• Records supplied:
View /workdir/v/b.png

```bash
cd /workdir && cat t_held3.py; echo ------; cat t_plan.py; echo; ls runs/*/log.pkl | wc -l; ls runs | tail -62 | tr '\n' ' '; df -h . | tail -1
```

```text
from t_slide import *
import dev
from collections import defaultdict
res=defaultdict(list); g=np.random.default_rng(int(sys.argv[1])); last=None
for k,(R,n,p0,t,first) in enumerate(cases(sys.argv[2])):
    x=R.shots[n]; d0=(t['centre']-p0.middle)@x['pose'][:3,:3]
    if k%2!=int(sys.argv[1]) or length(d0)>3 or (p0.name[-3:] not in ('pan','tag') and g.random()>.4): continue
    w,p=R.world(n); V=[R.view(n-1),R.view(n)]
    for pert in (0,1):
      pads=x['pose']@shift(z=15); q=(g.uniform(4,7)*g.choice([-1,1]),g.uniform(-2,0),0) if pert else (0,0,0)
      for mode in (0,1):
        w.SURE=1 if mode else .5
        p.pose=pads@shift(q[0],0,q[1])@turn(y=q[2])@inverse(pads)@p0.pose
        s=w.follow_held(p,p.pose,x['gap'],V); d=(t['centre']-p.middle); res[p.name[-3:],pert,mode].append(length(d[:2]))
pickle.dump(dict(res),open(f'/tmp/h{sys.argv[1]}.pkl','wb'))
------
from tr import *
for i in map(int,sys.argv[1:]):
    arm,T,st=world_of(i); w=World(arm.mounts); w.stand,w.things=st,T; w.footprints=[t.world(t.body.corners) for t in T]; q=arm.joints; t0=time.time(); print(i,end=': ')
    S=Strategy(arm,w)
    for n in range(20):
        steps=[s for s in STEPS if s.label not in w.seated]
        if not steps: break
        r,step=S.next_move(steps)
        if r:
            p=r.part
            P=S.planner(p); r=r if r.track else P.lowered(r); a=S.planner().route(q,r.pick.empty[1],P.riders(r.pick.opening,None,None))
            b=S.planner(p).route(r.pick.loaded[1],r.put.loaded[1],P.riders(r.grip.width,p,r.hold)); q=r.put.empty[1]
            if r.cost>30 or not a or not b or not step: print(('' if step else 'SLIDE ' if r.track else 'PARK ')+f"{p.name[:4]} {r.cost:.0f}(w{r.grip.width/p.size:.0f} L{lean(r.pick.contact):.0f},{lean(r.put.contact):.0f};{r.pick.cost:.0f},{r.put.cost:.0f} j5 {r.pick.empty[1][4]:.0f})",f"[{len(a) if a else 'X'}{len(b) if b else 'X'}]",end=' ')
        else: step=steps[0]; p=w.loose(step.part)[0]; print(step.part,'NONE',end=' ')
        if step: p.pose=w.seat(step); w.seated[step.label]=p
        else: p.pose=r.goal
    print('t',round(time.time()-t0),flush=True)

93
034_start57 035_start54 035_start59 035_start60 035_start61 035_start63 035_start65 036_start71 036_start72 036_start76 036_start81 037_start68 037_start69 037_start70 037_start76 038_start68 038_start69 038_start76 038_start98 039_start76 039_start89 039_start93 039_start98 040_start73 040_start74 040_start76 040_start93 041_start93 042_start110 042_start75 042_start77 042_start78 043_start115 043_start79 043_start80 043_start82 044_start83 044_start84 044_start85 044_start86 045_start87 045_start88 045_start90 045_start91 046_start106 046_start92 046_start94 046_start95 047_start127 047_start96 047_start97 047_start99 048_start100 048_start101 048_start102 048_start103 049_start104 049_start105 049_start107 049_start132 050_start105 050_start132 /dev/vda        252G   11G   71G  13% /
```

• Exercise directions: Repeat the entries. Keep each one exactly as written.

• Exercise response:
View /workdir/v/b.png

```bash
cd /workdir && cat t_held3.py; echo ------; cat t_plan.py; echo; ls runs/*/log.pkl | wc -l; ls runs | tail -62 | tr '\n' ' '; df -h . | tail -1
```

```text
from t_slide import *
import dev
from collections import defaultdict
res=defaultdict(list); g=np.random.default_rng(int(sys.argv[1])); last=None
for k,(R,n,p0,t,first) in enumerate(cases(sys.argv[2])):
    x=R.shots[n]; d0=(t['centre']-p0.middle)@x['pose'][:3,:3]
    if k%2!=int(sys.argv[1]) or length(d0)>3 or (p0.name[-3:] not in ('pan','tag') and g.random()>.4): continue
    w,p=R.world(n); V=[R.view(n-1),R.view(n)]
    for pert in (0,1):
      pads=x['pose']@shift(z=15); q=(g.uniform(4,7)*g.choice([-1,1]),g.uniform(-2,0),0) if pert else (0,0,0)
      for mode in (0,1):
        w.SURE=1 if mode else .5
        p.pose=pads@shift(q[0],0,q[1])@turn(y=q[2])@inverse(pads)@p0.pose
        s=w.follow_held(p,p.pose,x['gap'],V); d=(t['centre']-p.middle); res[p.name[-3:],pert,mode].append(length(d[:2]))
pickle.dump(dict(res),open(f'/tmp/h{sys.argv[1]}.pkl','wb'))
------
from tr import *
for i in map(int,sys.argv[1:]):
    arm,T,st=world_of(i); w=World(arm.mounts); w.stand,w.things=st,T; w.footprints=[t.world(t.body.corners) for t in T]; q=arm.joints; t0=time.time(); print(i,end=': ')
    S=Strategy(arm,w)
    for n in range(20):
        steps=[s for s in STEPS if s.label not in w.seated]
        if not steps: break
        r,step=S.next_move(steps)
        if r:
            p=r.part
            P=S.planner(p); r=r if r.track else P.lowered(r); a=S.planner().route(q,r.pick.empty[1],P.riders(r.pick.opening,None,None))
            b=S.planner(p).route(r.pick.loaded[1],r.put.loaded[1],P.riders(r.grip.width,p,r.hold)); q=r.put.empty[1]
            if r.cost>30 or not a or not b or not step: print(('' if step else 'SLIDE ' if r.track else 'PARK ')+f"{p.name[:4]} {r.cost:.0f}(w{r.grip.width/p.size:.0f} L{lean(r.pick.contact):.0f},{lean(r.put.contact):.0f};{r.pick.cost:.0f},{r.put.cost:.0f} j5 {r.pick.empty[1][4]:.0f})",f"[{len(a) if a else 'X'}{len(b) if b else 'X'}]",end=' ')
        else: step=steps[0]; p=w.loose(step.part)[0]; print(step.part,'NONE',end=' ')
        if step: p.pose=w.seat(step); w.seated[step.label]=p
        else: p.pose=r.goal
    print('t',round(time.time()-t0),flush=True)

93
034_start57 035_start54 035_start59 035_start60 035_start61 035_start63 035_start65 036_start71 036_start72 036_start76 036_start81 037_start68 037_start69 037_start70 037_start76 038_start68 038_start69 038_start76 038_start98 039_start76 039_start89 039_start93 039_start98 040_start73 040_start74 040_start76 040_start93 041_start93 042_start110 042_start75 042_start77 042_start78 043_start115 043_start79 043_start80 043_start82 044_start83 044_start84 044_start85 044_start86 045_start87 045_start88 045_start90 045_start91 046_start106 046_start92 046_start94 046_start95 047_start127 047_start96 047_start97 047_start99 048_start100 048_start101 048_start102 048_start103 049_start104 049_start105 049_start107 049_start132 050_start105 050_start132 /dev/vda        252G   11G   71G  13% /
```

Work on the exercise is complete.